It all started at the pre-prom picture-palooza. The parents were chatting and celebrating, nervously anticipating what would happen a few short months later when our children would scatter across the country to colleges big and small.
While some still had younger kids at home, many of us were giddy with the prospect of becoming empty nesters. One of those parents said something along the lines of, “We deserve a party just for us after they all leave.” Others chimed in enthusiastically, and the next thing I knew, my husband and I had offered to host a party in the fall.
As the last of the college freshmen left—after an endless round of nightly goodbye parties—we decided it was time to make good on our promise from June. Instead of just hosting a gathering to catch up and hear about how the kids were doing, we decided to host a “College Care Package Party,” an idea I had read about online.
In addition to the usual appetizers, drinks and dessert, we asked everyone to bring 18 duplicates of one item a college kid might enjoy receiving in a care package.
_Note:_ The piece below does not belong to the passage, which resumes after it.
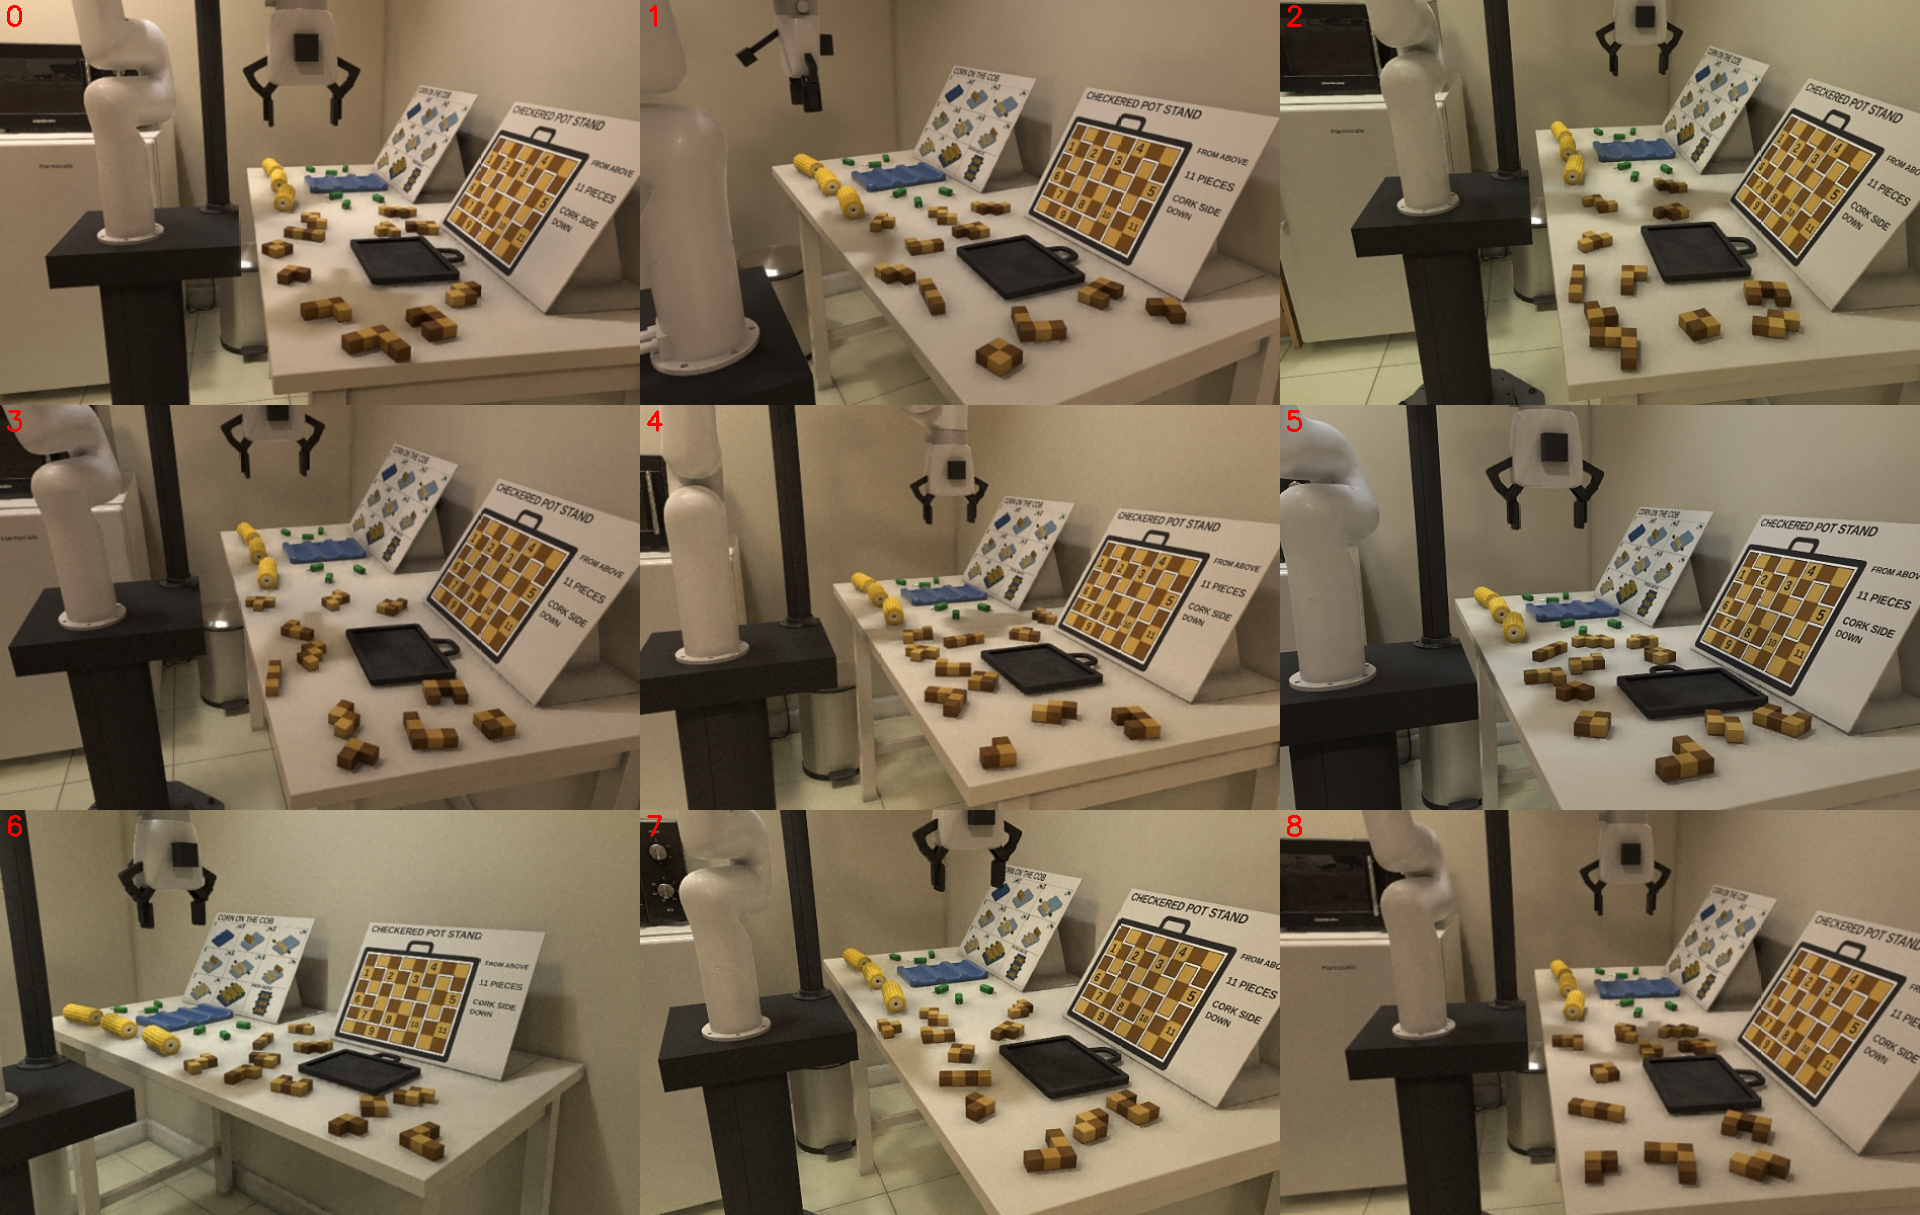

I imagined parents might bring packets of hot chocolate, tea, and popcorn that we would divide up into 18 small treat bags, along with a personal letter for each kid from their parents.
Soon after the empty nesters club arrived (we were also nice enough to invite friends who still had a kid or two at home), we realized we were going to need bigger treat bags. Some people brought mini cereal boxes, chocolate bars, decks of cards, cough drops, and hand warmers. Some came with ramen noodles, packs of gum, and coffee mugs with our high school logo. And some had gathered envelopes, stamps, pretzels, cookies, and toiletries. Their creativity abounded!
Hilarity ensued as we loaded up the college goody bags. It was like grown up trick or treating. We all promised not to post anything on social media so the kids would be surprised when their packages arrived.
Perhaps the best part of the night was reconnecting with parents we had talked to every week while our children were growing up and getting to know other parents better. It’s such a sudden change when you become empty nesters: no more PTO emails, no extra kids at the dinner table, and no more chatting on the sidelines with other parents. This evening had been the perfect antidote to the disconnect we had all been feeling.
Something tells me we’ll be having another evening like this before long. Aren’t final exams coming up soon?